What I’ve enjoyed most about this class so far is how it has
helped me analyze my own writings and given me ideas on how to further shape
what I write in the future. Today’s lesson is the high-middle-low styles of writing
and each of them has its own time and place where some work better than others.
High style writing, in my opinion, is the elegant form which
people will use when they want to appear sophisticated and powerful. It’s a
tough style to use sometimes because it can create confusion or mumbled words
if used incorrectly. The examples Lanham uses come from powerful world leaders such
as Churchill during the World War as well as other examples. He finds several
of the following in one of the passages that is using high style: diction,
anaphora and climax, isocolon, alliteration, the epic catalog, ploce, etc. Each
of these turns a writing into high style by making a normal way to say it into
a more sophisticated, smarter sounding way. Compared the low style of writing,
it can be much smoother and sound more educated. Low style writing takes the
conversation approach where the entire piece will be casual and straightforward.
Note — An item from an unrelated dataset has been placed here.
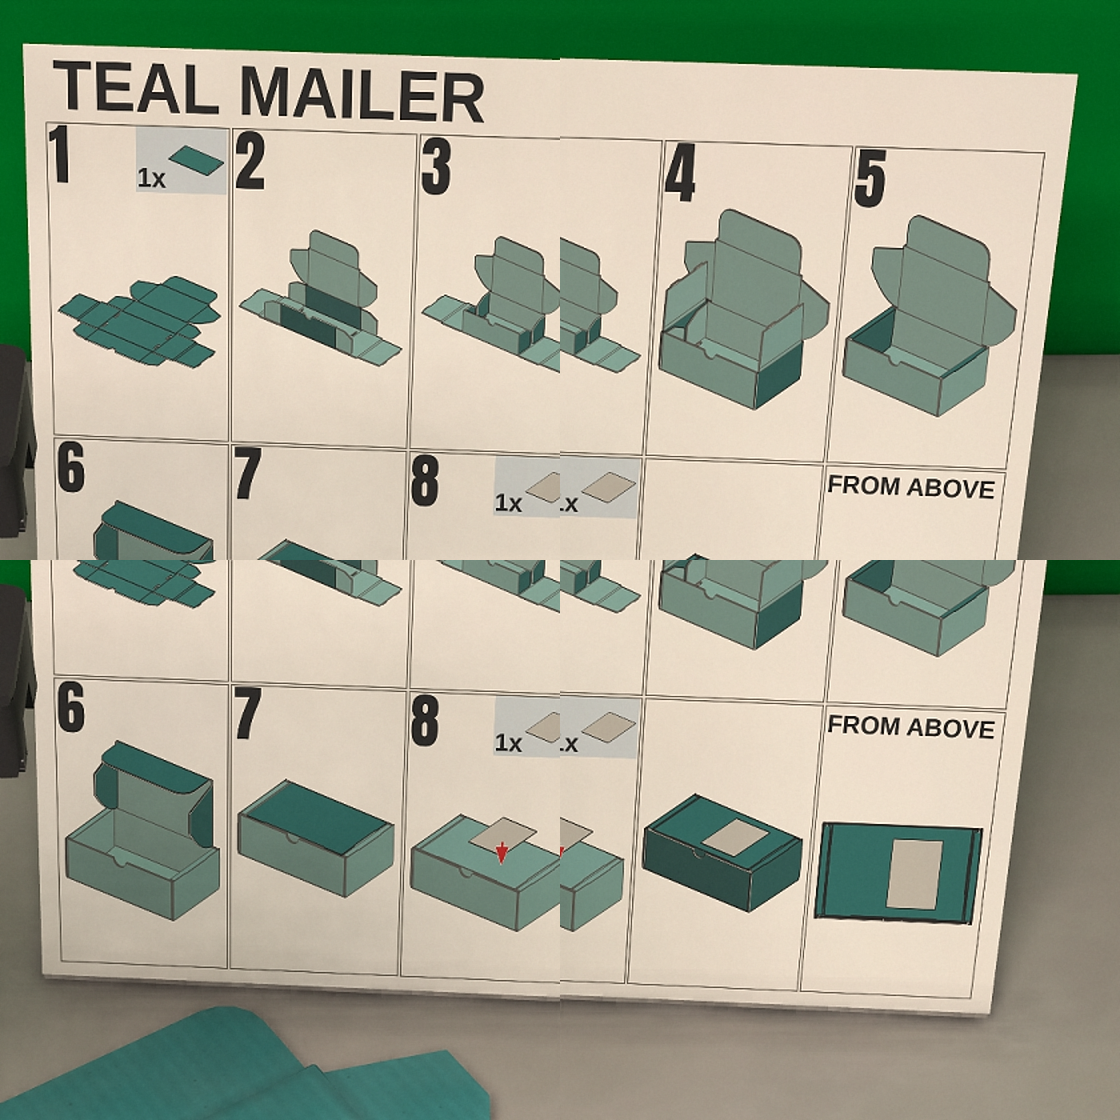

You’ll still find metaphors, analogies, etc. in a low style writing, but it’s
much more relatable to the audience as they are things that most people would
catch onto, where as high style takes the approach of “you must be wise enough
to catch these references/understandings.” Then, of course, there’s the middle
style which is mostly a combination of the two.
Those are my understandings from the reading. Taking those
ideas and applying them to my writing, I’m not sure that I have used them
frequently. I think the times that I have used them depended on the audience
and the topic. For example, I can picture myself using high style when I’m
trying to prove that I know enough about a topic or to show that I am on the
right side of an argument. The closest example I can think of for that is if I
was writing about my white identity and I was reflecting on the history of
whiteness in the United States of America. I would want to use the high style
to show that I know what I’m talking about. For the low style, I would most
likely use that in a writing where I was trying to convince someone of an argument
of mine. To make sure people understand what I am talking about, I would want
to use figurative language that the audience would most likely understand
rather than confusing them with words they may not know right off the bat.
I don’t know that I would use one of these exclusively,
however. I believe that most people would want to use a mixture of the two in
order to sound educated as well as not to be too sophisticated that the audience
becomes confused. Harnessing both of these techniques would benefit any writer
and it’s definitely something I am going to pay attention to now.